Высказавшись, тяжело дыша, он отвернулся от него, горестно глядя в другую сторону. Тэмуджин смотрел на него, опешив, не находя слов для ответа. Первым порывом было возразить, привести свои доводы и доказать ему обратное, но его что-то остановило. Оставив желание спорить, он опустил взгляд, задумался.
Джамуха тем временем схватил тяжелый кувшин, налил себе и выпил разом, гулко проглатывая крепкую арзу.
«Вот что он носил в себе все это время, а ведь прежде ни разу об этом и словом не обмолвился, – изумленно размышлял Тэмуджин, – даже намека не подавал. А теперь, видно, накипело… Да и, если посмотреть с его стороны, есть что-то в его словах… Если признаться честно, то это правда, что я смотрю на него как на слабого, но ведь это так и есть на самом деле. Он не испытал того, что мне пришлось испытать. Когда умер его отец и дядья разграбили улус, они не бросили его совсем, как меня бросили мои дядья, он жил в своем курене, в сытости и безопасности. На него никто не охотился так, как Таргудай на меня. Оставался какой-то скот, слуги, ему не приходилось самому добывать пропитание. Бегства, скитания по тайге, плена, ежедневного страха быть убитым – всего этого он не знал. И отцовский улус достался ему без труда – не так, как мне. Когда его лишили улуса, он не бросился искать способ вернуть его, не метался в поисках пути, как я, а сидел сложа руки и плакал, как малолетний. Потому и смотрел я на него как на слабого. Но понять его как-то можно, анда есть анда, обидно ему выглядеть таким ничтожным. Надо его успокоить…»

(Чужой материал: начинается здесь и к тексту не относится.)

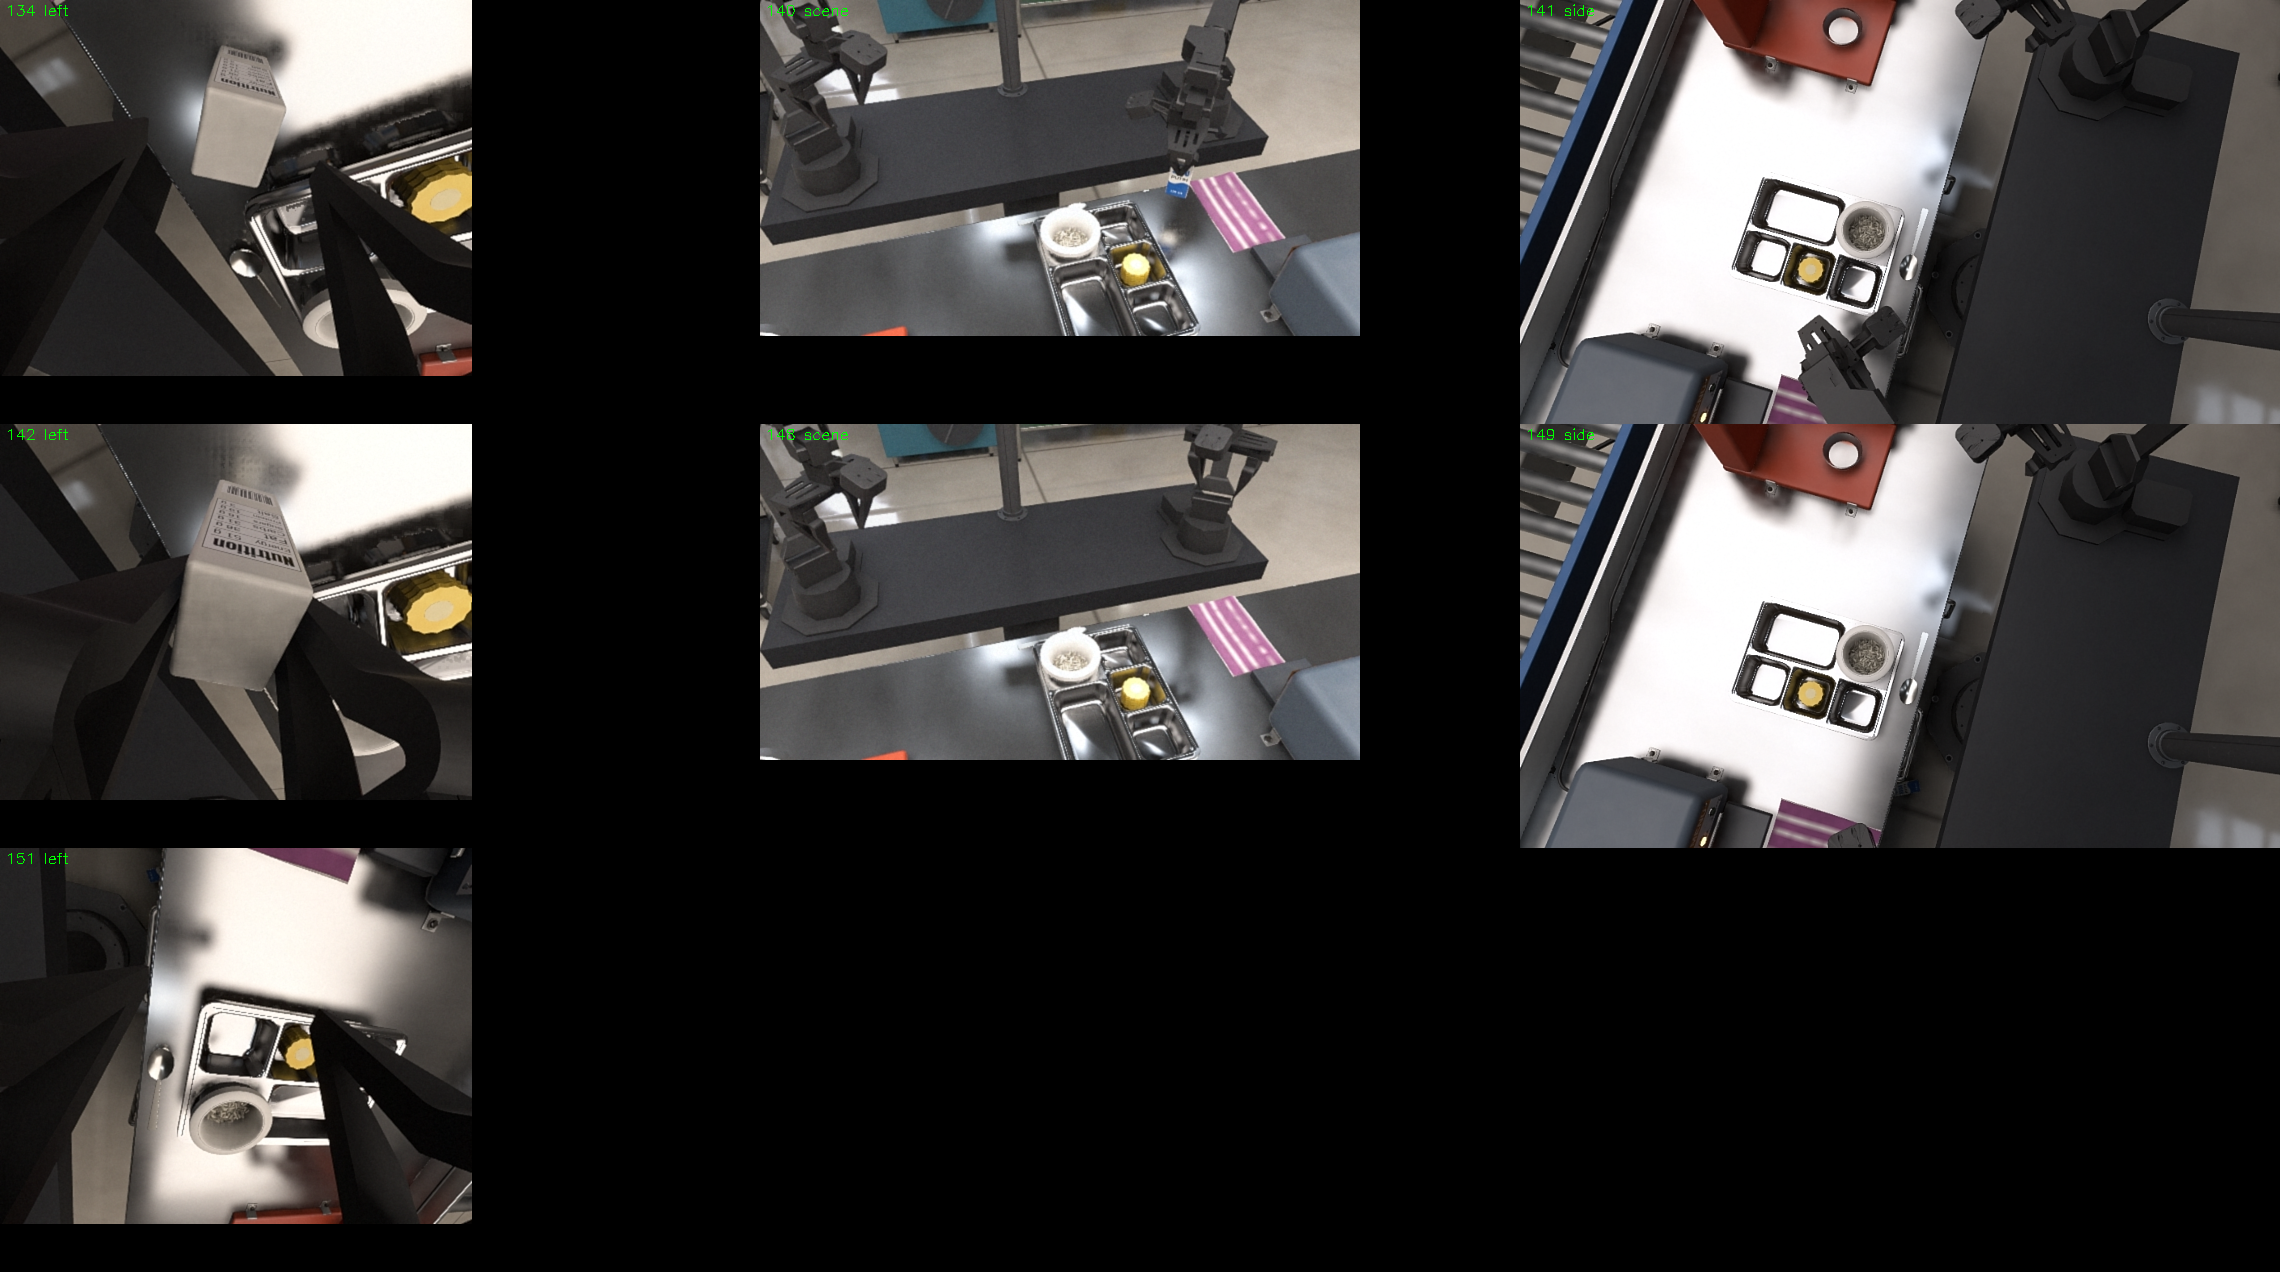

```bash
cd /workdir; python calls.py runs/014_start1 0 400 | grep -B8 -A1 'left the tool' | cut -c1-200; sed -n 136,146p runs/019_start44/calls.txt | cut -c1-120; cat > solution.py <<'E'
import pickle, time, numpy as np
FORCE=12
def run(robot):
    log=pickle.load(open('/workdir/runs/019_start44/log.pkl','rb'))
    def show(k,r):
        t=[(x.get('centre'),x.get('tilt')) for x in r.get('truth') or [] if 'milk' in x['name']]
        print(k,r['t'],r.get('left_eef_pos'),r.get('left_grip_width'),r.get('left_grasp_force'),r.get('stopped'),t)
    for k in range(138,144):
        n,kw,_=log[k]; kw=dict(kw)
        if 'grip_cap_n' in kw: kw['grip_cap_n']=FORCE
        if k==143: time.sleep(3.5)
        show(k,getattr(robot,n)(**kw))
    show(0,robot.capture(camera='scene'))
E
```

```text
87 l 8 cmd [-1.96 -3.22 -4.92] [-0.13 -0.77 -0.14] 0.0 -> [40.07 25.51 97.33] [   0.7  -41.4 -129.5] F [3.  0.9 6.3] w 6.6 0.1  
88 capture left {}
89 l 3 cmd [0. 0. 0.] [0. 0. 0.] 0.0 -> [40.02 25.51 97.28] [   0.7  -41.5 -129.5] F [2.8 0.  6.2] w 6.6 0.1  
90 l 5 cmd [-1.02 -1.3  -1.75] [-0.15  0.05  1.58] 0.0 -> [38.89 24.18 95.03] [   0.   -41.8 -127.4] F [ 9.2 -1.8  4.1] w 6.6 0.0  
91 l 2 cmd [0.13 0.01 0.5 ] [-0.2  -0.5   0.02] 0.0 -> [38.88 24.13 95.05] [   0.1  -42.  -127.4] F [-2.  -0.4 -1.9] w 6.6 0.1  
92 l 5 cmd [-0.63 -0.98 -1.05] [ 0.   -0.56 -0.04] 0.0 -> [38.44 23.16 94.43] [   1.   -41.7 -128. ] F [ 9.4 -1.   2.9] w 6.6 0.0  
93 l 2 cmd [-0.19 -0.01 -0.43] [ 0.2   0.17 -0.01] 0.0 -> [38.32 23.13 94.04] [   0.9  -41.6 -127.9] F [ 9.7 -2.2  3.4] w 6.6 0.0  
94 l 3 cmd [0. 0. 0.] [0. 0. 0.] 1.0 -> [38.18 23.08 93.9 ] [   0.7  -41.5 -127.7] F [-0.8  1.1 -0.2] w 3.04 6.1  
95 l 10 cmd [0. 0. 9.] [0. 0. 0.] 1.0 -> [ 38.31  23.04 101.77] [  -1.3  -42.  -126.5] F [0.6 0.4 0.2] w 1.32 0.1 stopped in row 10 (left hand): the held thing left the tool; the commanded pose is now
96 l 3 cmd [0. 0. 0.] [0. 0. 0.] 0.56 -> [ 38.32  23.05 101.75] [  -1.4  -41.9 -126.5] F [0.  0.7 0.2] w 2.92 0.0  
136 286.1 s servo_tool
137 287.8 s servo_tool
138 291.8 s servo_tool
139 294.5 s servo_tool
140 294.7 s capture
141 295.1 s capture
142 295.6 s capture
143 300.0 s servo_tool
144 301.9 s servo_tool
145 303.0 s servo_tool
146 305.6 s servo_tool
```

В это время он уже не помнил о предупреждении шамана Кокэчу о том, что Джамуха ему не друг, а такой же, как все другие нойоны, соперник. Им сейчас двигало одно лишь чувство жалости к анде, стремление утешить его, заверить в своей дружбе.
– Джамуха-анда, послушай меня, – сказал Тэмуджин. – Я тебя понял, но и ты меня пойми. Да, может быть, я виноват перед тобой, что не оказывал должного почтения, как анде. Но где было мне время думать об этом, когда гибель преследовала меня, как коршун беспомощного суслика? Если бы тогда отец твой не согласился мне помочь взять свою невесту – мое имя навсегда покрылось бы позором на все племя. Ты только представь: жениха прогнали как безродного нищего, ведь хуже этого ничего нельзя и придумать! И кто из нойонов после этого стал бы со мной разговаривать? Когда мне было думать о приличиях? И на этот раз, когда ее увезли меркиты, ведь опять же я думал об одном: как поскорее вернуть ее. Ну, пришел бы я к тебе тогда сразу, а дядья твои заартачились бы, прогнали меня, они ведь не захотели бы враждовать с меркитами из-за меня. Они и против тебя восстали бы из страха, в твоем улусе поднялась бы смута, ведь могло быть так?.. А когда я вернулся от Тогорила, у меня уже и сил не было, чтобы снова садиться на коня, мне надо было отдохнуть перед походом, вот и отправил я к тебе своих братьев. К чужому человеку я поехал бы сам, но к тебе отправил братьев, как к своему. Понимаешь? Но я был без ума от радости, когда мне передали твои слова, что ты без раздумий поднял свое знамя и собрался со мной в поход. И сейчас я благодарен тебе за это и всегда буду помнить. Нет, Джамуха-анда, зря ты на меня обижаешься, никакого умысла у меня против тебя не было.